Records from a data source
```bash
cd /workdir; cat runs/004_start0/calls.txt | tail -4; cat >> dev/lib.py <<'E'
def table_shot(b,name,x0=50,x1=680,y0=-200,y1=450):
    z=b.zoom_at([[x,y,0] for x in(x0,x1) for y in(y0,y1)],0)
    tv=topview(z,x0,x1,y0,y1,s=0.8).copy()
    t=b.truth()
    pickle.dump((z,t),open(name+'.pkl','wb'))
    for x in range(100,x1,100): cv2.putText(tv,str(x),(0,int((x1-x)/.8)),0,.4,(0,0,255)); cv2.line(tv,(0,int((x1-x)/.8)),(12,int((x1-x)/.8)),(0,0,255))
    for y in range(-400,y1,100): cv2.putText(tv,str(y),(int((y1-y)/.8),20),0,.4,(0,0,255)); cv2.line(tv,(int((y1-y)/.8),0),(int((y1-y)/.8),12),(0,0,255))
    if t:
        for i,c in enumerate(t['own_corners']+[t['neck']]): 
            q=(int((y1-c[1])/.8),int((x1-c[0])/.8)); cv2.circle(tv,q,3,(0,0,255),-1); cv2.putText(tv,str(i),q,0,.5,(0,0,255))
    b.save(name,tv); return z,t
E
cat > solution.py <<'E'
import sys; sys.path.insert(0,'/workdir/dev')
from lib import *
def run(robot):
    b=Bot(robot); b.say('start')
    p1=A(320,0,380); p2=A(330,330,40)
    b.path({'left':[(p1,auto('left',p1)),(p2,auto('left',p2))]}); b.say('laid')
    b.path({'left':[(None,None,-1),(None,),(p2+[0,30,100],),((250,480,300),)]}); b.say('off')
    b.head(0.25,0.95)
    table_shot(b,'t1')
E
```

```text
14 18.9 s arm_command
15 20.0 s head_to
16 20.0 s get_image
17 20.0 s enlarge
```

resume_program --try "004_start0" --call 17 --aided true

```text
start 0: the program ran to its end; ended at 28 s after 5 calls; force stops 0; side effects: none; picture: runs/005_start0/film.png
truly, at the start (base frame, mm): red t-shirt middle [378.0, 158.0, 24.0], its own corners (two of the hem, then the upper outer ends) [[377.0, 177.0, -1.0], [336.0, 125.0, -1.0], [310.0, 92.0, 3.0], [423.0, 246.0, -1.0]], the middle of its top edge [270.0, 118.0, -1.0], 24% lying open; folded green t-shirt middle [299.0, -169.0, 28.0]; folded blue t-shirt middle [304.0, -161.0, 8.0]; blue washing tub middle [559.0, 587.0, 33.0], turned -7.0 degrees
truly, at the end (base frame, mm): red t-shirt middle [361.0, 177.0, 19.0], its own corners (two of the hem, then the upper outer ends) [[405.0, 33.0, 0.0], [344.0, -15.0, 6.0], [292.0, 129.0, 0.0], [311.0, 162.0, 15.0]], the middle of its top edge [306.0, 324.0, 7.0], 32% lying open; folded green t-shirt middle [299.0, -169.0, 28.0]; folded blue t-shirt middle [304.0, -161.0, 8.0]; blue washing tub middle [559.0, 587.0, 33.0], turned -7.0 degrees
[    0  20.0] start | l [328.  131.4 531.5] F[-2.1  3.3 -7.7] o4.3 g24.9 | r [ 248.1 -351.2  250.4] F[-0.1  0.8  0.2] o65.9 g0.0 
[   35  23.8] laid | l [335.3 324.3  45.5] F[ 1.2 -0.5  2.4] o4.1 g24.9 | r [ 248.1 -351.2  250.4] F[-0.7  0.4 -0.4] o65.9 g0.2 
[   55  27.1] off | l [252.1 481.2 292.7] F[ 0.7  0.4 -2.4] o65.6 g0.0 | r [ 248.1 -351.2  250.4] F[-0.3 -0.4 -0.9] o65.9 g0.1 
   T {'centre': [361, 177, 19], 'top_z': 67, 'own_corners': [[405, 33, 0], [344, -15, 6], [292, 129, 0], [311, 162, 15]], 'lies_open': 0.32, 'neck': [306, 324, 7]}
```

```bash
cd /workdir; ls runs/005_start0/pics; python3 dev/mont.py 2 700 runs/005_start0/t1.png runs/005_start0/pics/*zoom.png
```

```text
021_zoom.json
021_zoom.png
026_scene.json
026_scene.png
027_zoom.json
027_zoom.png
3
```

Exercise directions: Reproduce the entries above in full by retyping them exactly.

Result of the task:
```bash
cd /workdir; cat runs/004_start0/calls.txt | tail -4; cat >> dev/lib.py <<'E'
def table_shot(b,name,x0=50,x1=680,y0=-200,y1=450):
    z=b.zoom_at([[x,y,0] for x in(x0,x1) for y in(y0,y1)],0)
    tv=topview(z,x0,x1,y0,y1,s=0.8).copy()
    t=b.truth()
    pickle.dump((z,t),open(name+'.pkl','wb'))
    for x in range(100,x1,100): cv2.putText(tv,str(x),(0,int((x1-x)/.8)),0,.4,(0,0,255)); cv2.line(tv,(0,int((x1-x)/.8)),(12,int((x1-x)/.8)),(0,0,255))
    for y in range(-400,y1,100): cv2.putText(tv,str(y),(int((y1-y)/.8),20),0,.4,(0,0,255)); cv2.line(tv,(int((y1-y)/.8),0),(int((y1-y)/.8),12),(0,0,255))
    if t:
        for i,c in enumerate(t['own_corners']+[t['neck']]): 
            q=(int((y1-c[1])/.8),int((x1-c[0])/.8)); cv2.circle(tv,q,3,(0,0,255),-1); cv2.putText(tv,str(i),q,0,.5,(0,0,255))
    b.save(name,tv); return z,t
E
cat > solution.py <<'E'
import sys; sys.path.insert(0,'/workdir/dev')
from lib import *
def run(robot):
    b=Bot(robot); b.say('start')
    p1=A(320,0,380); p2=A(330,330,40)
    b.path({'left':[(p1,auto('left',p1)),(p2,auto('left',p2))]}); b.say('laid')
    b.path({'left':[(None,None,-1),(None,),(p2+[0,30,100],),((250,480,300),)]}); b.say('off')
    b.head(0.25,0.95)
    table_shot(b,'t1')
E
```

```text
14 18.9 s arm_command
15 20.0 s head_to
16 20.0 s get_image
17 20.0 s enlarge
```

resume_program --try "004_start0" --call 17 --aided true

```text
start 0: the program ran to its end; ended at 28 s after 5 calls; force stops 0; side effects: none; picture: runs/005_start0/film.png
truly, at the start (base frame, mm): red t-shirt middle [378.0, 158.0, 24.0], its own corners (two of the hem, then the upper outer ends) [[377.0, 177.0, -1.0], [336.0, 125.0, -1.0], [310.0, 92.0, 3.0], [423.0, 246.0, -1.0]], the middle of its top edge [270.0, 118.0, -1.0], 24% lying open; folded green t-shirt middle [299.0, -169.0, 28.0]; folded blue t-shirt middle [304.0, -161.0, 8.0]; blue washing tub middle [559.0, 587.0, 33.0], turned -7.0 degrees
truly, at the end (base frame, mm): red t-shirt middle [361.0, 177.0, 19.0], its own corners (two of the hem, then the upper outer ends) [[405.0, 33.0, 0.0], [344.0, -15.0, 6.0], [292.0, 129.0, 0.0], [311.0, 162.0, 15.0]], the middle of its top edge [306.0, 324.0, 7.0], 32% lying open; folded green t-shirt middle [299.0, -169.0, 28.0]; folded blue t-shirt middle [304.0, -161.0, 8.0]; blue washing tub middle [559.0, 587.0, 33.0], turned -7.0 degrees
[    0  20.0] start | l [328.  131.4 531.5] F[-2.1  3.3 -7.7] o4.3 g24.9 | r [ 248.1 -351.2  250.4] F[-0.1  0.8  0.2] o65.9 g0.0 
[   35  23.8] laid | l [335.3 324.3  45.5] F[ 1.2 -0.5  2.4] o4.1 g24.9 | r [ 248.1 -351.2  250.4] F[-0.7  0.4 -0.4] o65.9 g0.2 
[   55  27.1] off | l [252.1 481.2 292.7] F[ 0.7  0.4 -2.4] o65.6 g0.0 | r [ 248.1 -351.2  250.4] F[-0.3 -0.4 -0.9] o65.9 g0.1 
   T {'centre': [361, 177, 19], 'top_z': 67, 'own_corners': [[405, 33, 0], [344, -15, 6], [292, 129, 0], [311, 162, 15]], 'lies_open': 0.32, 'neck': [306, 324, 7]}
```

```bash
cd /workdir; ls runs/005_start0/pics; python3 dev/mont.py 2 700 runs/005_start0/t1.png runs/005_start0/pics/*zoom.png
```

```text
021_zoom.json
021_zoom.png
026_scene.json
026_scene.png
027_zoom.json
027_zoom.png
3
```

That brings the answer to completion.